Uraian di atas, memberikan gambaran kepada kita makna pelacur adalah setiap orang yang dengan rela menukarkan kehormatannya dengan sejumlah uang/pangkat/harta/jabatan atau materi lainnya. Prilaku tukar-menukar ini kamudian akan mengakibatkan terjadinya penyimpangan sosial. Pemaknaan ini mengandung tiga unsur sekaligus yang melekat pada kata pelacur. Pertama, unsur manusia. Pokoknya manusia yang dimaksud dalam unsur ini adalah semua orang, laki-laki maupun perempuan, tuan dan puan, pejabat dan rakyat, ustadz/pastor dan jamaahnya dan lain-lain.
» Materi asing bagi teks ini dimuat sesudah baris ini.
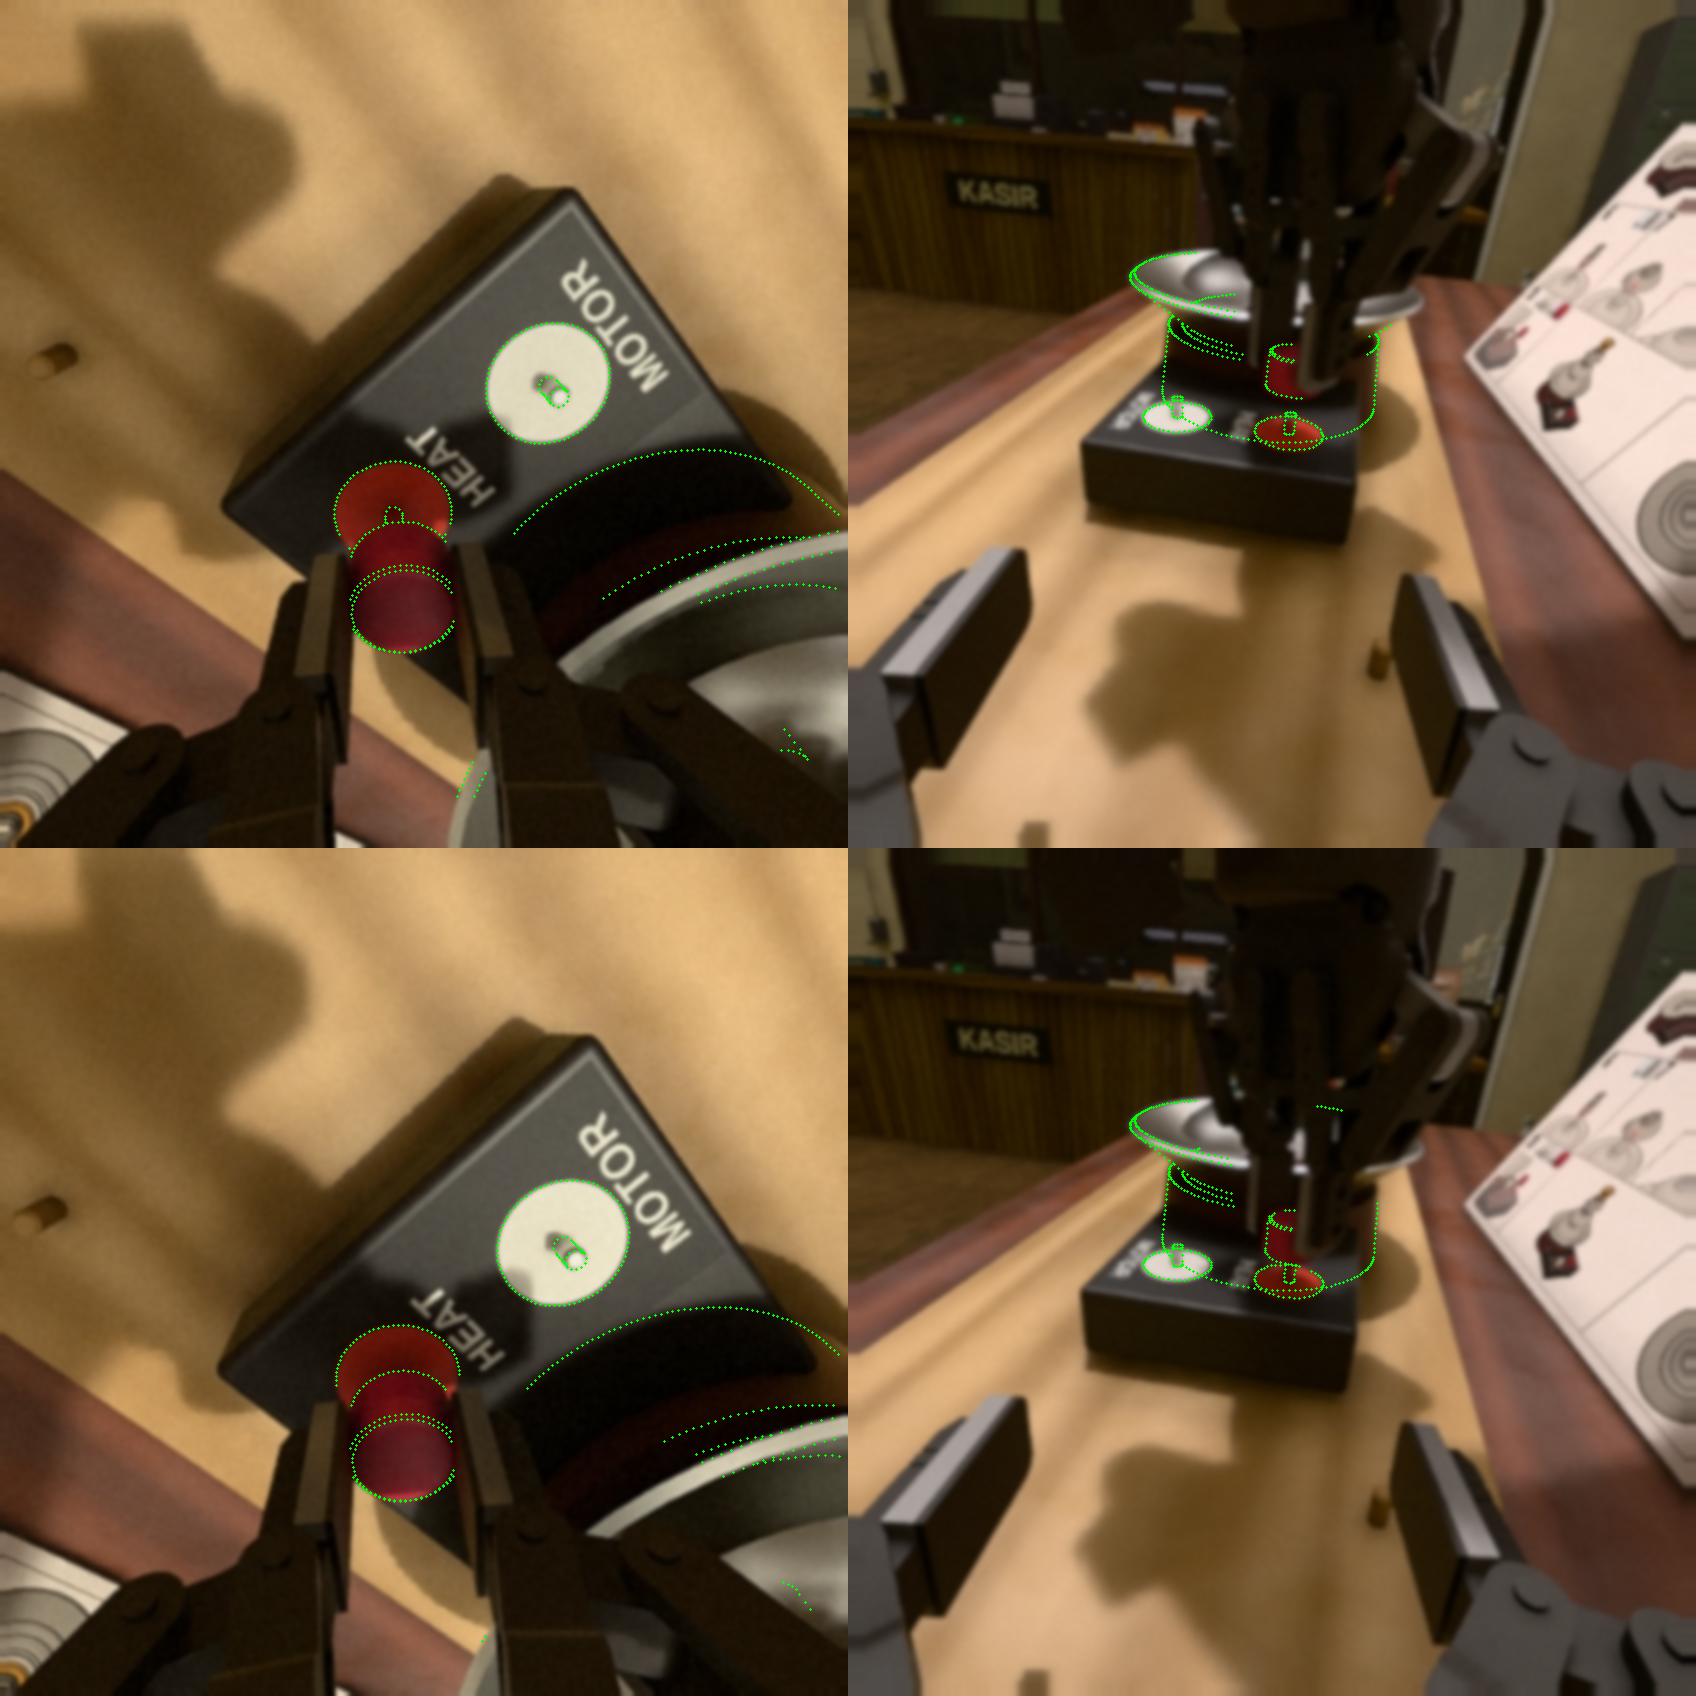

Ia –unsur manusia- tidak terbatas pada jenis kelamin, stratifikasi sosial, warna kulit dan lain-lain. Pendeknya semua yang masih merasa manusia akan masuk unsur ini (Termasuk saya dan anda yang sedang membaca tulisan ini). Kedua, menukarkan kehormatan. Menukarkan berarti memberikan sesuatu dan mengharapkan sesuatu dari orang yang diberi. Apa yang diberikan? Dan apa yang diharapkan? Yang diberikan adalah kehormatan. Ia –kehormatan- adalah kata yang memiliki makna abstrak. Ia lahir dari sistem nilai yang diyakini oleh seseorang. Namun, kehormatan yang kita maksudkan disini adalah identitas kemanusiaan kita. Karena ia adalah identitas kemanusiaan kita, maka ia adalah kebenaran. Misalnya, seorang wanita yang berprofesi sebagai penjual seonggok daging di selangkangannya : Pelacur. Seorang lelaki yang datang menikmati seonggok daging itu dengan menjual setumpuk kertas yang disebut uang : Pelacur. Seorang ingin jadi PNS/Polisi/Tentara lalu menyogok sampai puluhan juta rupiah : Pelacur. Seorang yang disogok oleh orang yang ingin jadi PNS/Polisi/Tentara : Pelacur. Pemerintah dan swasta yang menjadikan pendidikan dan kesehatan sebagai sarana meraup keuntungan sebanyak-banyaknya : Pelacur. Seorang aktivis mahasiswa maupun LSM yang mallejja’ : Pelacur. Dan banyak lagi yang lainnya. Ketiga, Sejumlah uang/pangkat/harta/jabatan atau materi lainnya. Tadi. Ada pertanyaan di atas, apa yang diharapkan? Tentu saja yang diharapkan adalah apa yang terkandung dalam unsur ketiga. Transaksi tukar-menukar didak dimaknai daloam hubungtan subjek-objek. Aqrtinya, bukan perempuan yang menjual onggoka daging itu sebagai subjek maupun objek, dan bukan pula lelaki berhidung belang. Namun keduanya adalah pelaku, dan keduanya adalah sama-sama subjek. Sehingga keduanya adalah : pelacur.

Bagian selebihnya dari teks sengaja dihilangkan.